With it being April Fools' Day and all - and being far enough removed from the historic near blizzard that dumped 20 inches of snow here in Columbus a few weeks ago that one can actually start to believe Spring is here -  it seems appropriate to honor the approaching golf season in Central Ohio by taking a look at where golf (and golfers) seem to meet the Law.  And the consequences thereof (come on, did you really think I'd resist the temptation to use the legalese). 

Suppose you and your foursome are out in the middle of the back nine.  Playing ready golf, one of your golfing companions has gotten further up the fairway and is now waiting for you to hit.  She's off to the right and certainly nowhere near where you want the ball to go.  Do you ask her to move just to be sure you don't hit her or do you go ahead and hit?  What happens if you do hit her?  Are you legally responsible then?
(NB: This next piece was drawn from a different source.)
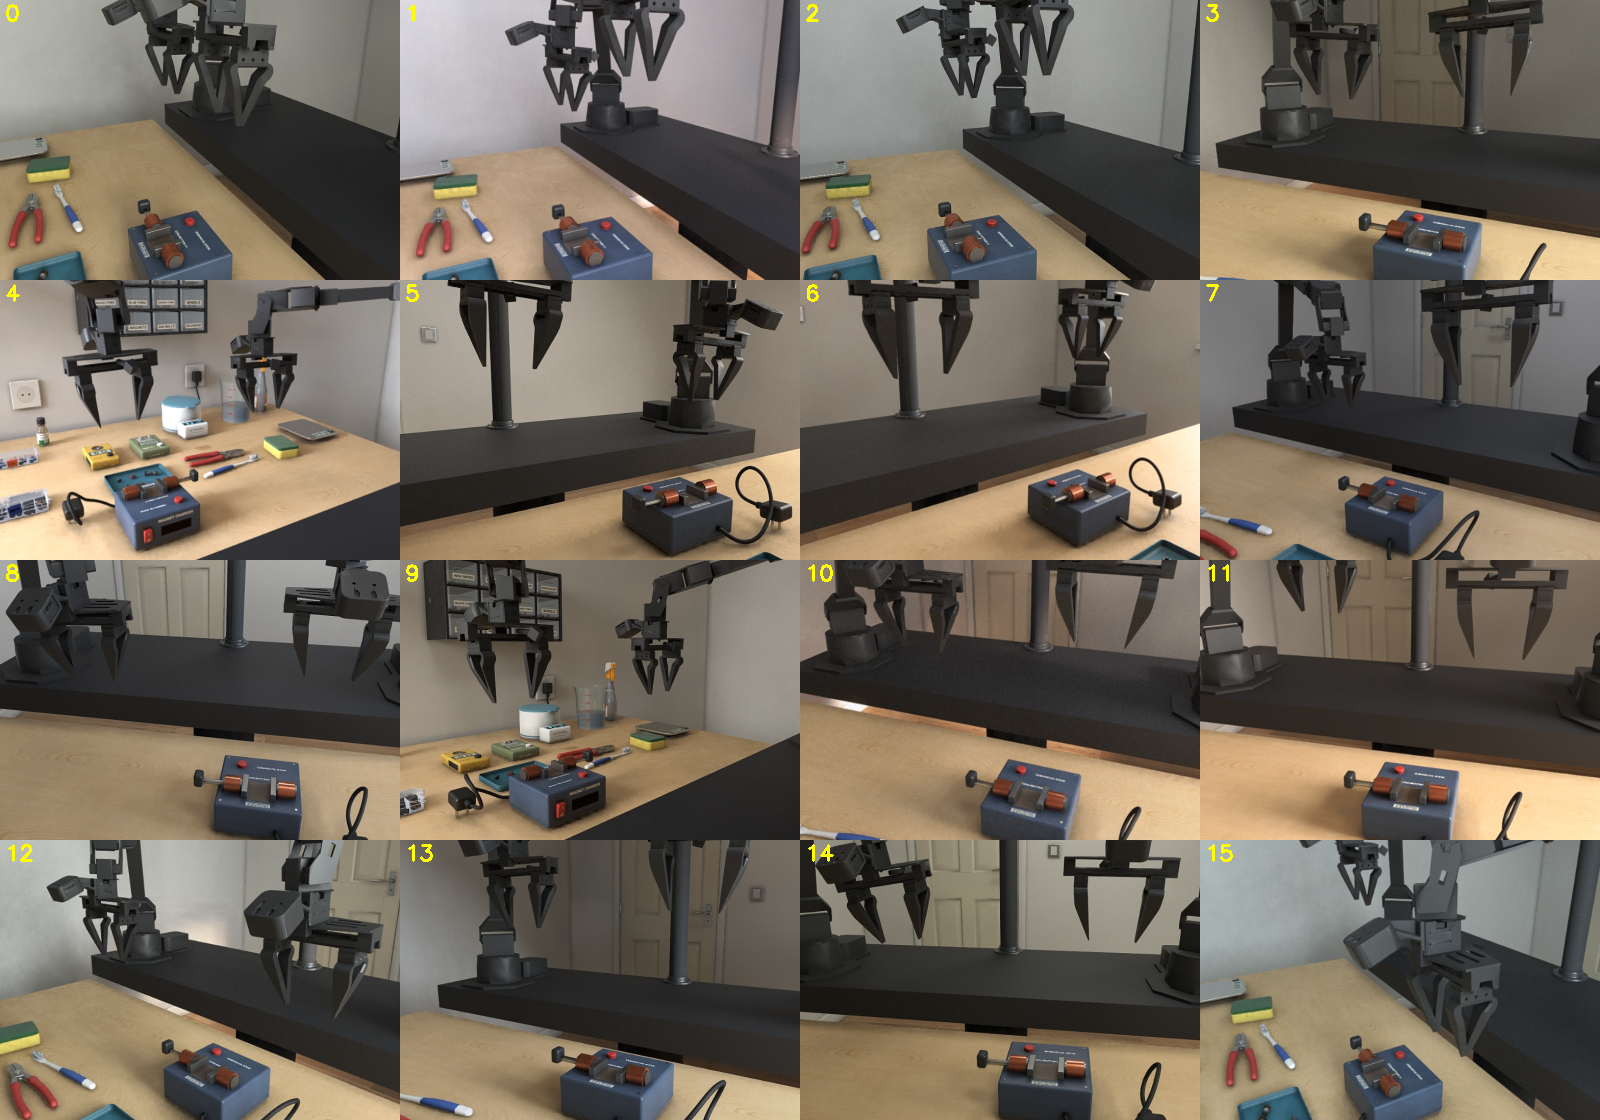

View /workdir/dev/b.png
Assumption of Risk = Recklessness, Not Just Negligence, Required for Liability

In Ohio, the seminal (i.e. case which sets the standard) case regarding golf accidents is Thompson v. McNeill, 53 Ohio St.3d 102, 559 N.E.2d 705 (1990).  A foursome of women reached the twelfth hole at a private country club.  Lucille  McNeill's second shot went to the right, landing in a water hazard and JoAnn Thompson went to look for the ball.  McNeill chose, as she could under the rules of golf, to hit another ball from her same position.  When McNeill hit her third shot, Thompson was still near the water hazard, about 15 yards away, but at angle of nearly 90 degrees  from the intended path of the ball.  McNeill shanked the ball and hit Thompson in the right eye, causing severe injury.  It wasn't clear whether McNeill yelled "Fore" as golf etiquette requires.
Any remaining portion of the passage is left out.